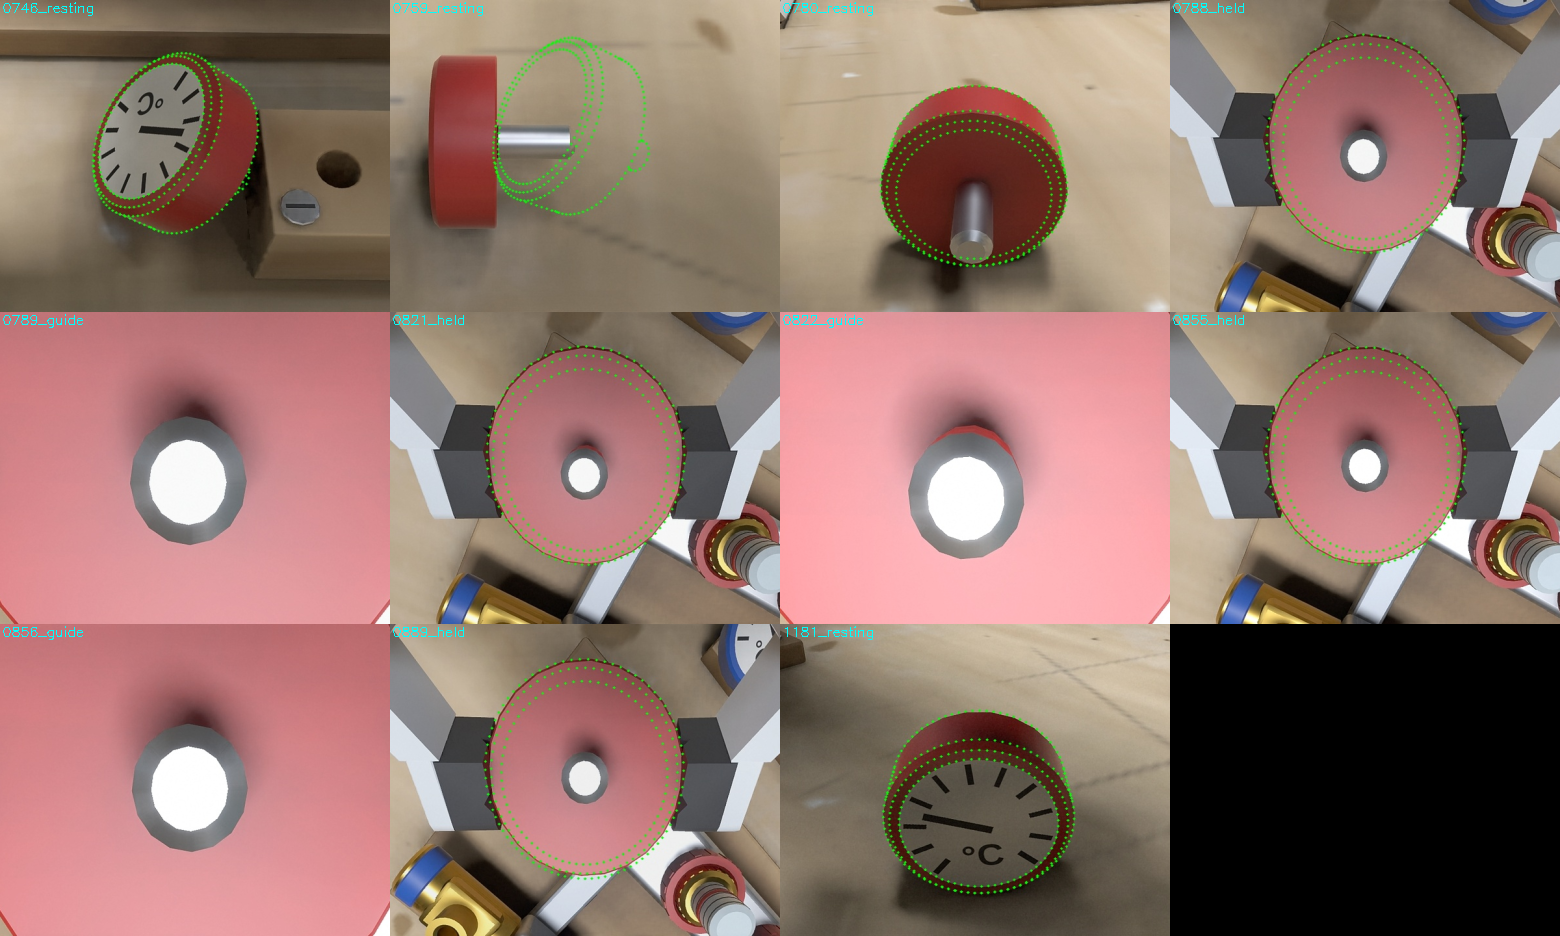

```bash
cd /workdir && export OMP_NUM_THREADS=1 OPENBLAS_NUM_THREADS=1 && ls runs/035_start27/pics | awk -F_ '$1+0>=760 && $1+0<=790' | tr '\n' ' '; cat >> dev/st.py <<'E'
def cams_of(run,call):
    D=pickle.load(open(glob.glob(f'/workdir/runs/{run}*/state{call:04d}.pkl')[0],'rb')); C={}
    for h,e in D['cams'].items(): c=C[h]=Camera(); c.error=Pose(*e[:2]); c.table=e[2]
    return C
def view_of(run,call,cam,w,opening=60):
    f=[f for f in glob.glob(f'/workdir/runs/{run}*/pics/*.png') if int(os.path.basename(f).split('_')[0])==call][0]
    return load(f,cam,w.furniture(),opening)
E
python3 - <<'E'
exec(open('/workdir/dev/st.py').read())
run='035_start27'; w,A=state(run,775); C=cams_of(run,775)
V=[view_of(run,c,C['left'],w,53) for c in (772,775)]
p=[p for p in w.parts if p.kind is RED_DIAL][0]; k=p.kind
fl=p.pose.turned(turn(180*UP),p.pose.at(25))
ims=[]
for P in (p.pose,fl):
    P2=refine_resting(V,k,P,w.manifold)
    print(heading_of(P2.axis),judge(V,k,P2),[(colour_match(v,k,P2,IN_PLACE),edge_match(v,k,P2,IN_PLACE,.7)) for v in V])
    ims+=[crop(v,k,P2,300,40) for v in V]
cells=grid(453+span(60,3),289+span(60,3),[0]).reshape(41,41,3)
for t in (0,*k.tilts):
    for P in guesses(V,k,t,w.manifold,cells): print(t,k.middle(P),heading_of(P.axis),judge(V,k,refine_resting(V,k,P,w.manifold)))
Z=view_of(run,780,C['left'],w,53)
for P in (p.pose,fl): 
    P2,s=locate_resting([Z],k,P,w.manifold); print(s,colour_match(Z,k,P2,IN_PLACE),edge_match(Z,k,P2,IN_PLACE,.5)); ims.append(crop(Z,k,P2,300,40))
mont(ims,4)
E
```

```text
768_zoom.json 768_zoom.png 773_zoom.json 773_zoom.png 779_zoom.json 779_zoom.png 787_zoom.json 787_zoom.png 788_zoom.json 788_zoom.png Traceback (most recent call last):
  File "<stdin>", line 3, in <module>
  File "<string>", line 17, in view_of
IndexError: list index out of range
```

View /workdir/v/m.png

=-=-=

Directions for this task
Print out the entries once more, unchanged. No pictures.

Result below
```bash
cd /workdir && export OMP_NUM_THREADS=1 OPENBLAS_NUM_THREADS=1 && ls runs/035_start27/pics | awk -F_ '$1+0>=760 && $1+0<=790' | tr '\n' ' '; cat >> dev/st.py <<'E'
def cams_of(run,call):
    D=pickle.load(open(glob.glob(f'/workdir/runs/{run}*/state{call:04d}.pkl')[0],'rb')); C={}
    for h,e in D['cams'].items(): c=C[h]=Camera(); c.error=Pose(*e[:2]); c.table=e[2]
    return C
def view_of(run,call,cam,w,opening=60):
    f=[f for f in glob.glob(f'/workdir/runs/{run}*/pics/*.png') if int(os.path.basename(f).split('_')[0])==call][0]
    return load(f,cam,w.furniture(),opening)
E
python3 - <<'E'
exec(open('/workdir/dev/st.py').read())
run='035_start27'; w,A=state(run,775); C=cams_of(run,775)
V=[view_of(run,c,C['left'],w,53) for c in (772,775)]
p=[p for p in w.parts if p.kind is RED_DIAL][0]; k=p.kind
fl=p.pose.turned(turn(180*UP),p.pose.at(25))
ims=[]
for P in (p.pose,fl):
    P2=refine_resting(V,k,P,w.manifold)
    print(heading_of(P2.axis),judge(V,k,P2),[(colour_match(v,k,P2,IN_PLACE),edge_match(v,k,P2,IN_PLACE,.7)) for v in V])
    ims+=[crop(v,k,P2,300,40) for v in V]
cells=grid(453+span(60,3),289+span(60,3),[0]).reshape(41,41,3)
for t in (0,*k.tilts):
    for P in guesses(V,k,t,w.manifold,cells): print(t,k.middle(P),heading_of(P.axis),judge(V,k,refine_resting(V,k,P,w.manifold)))
Z=view_of(run,780,C['left'],w,53)
for P in (p.pose,fl): 
    P2,s=locate_resting([Z],k,P,w.manifold); print(s,colour_match(Z,k,P2,IN_PLACE),edge_match(Z,k,P2,IN_PLACE,.5)); ims.append(crop(Z,k,P2,300,40))
mont(ims,4)
E
```

```text
768_zoom.json 768_zoom.png 773_zoom.json 773_zoom.png 779_zoom.json 779_zoom.png 787_zoom.json 787_zoom.png 788_zoom.json 788_zoom.png Traceback (most recent call last):
  File "<stdin>", line 3, in <module>
  File "<string>", line 17, in view_of
IndexError: list index out of range
```

View /workdir/v/m.png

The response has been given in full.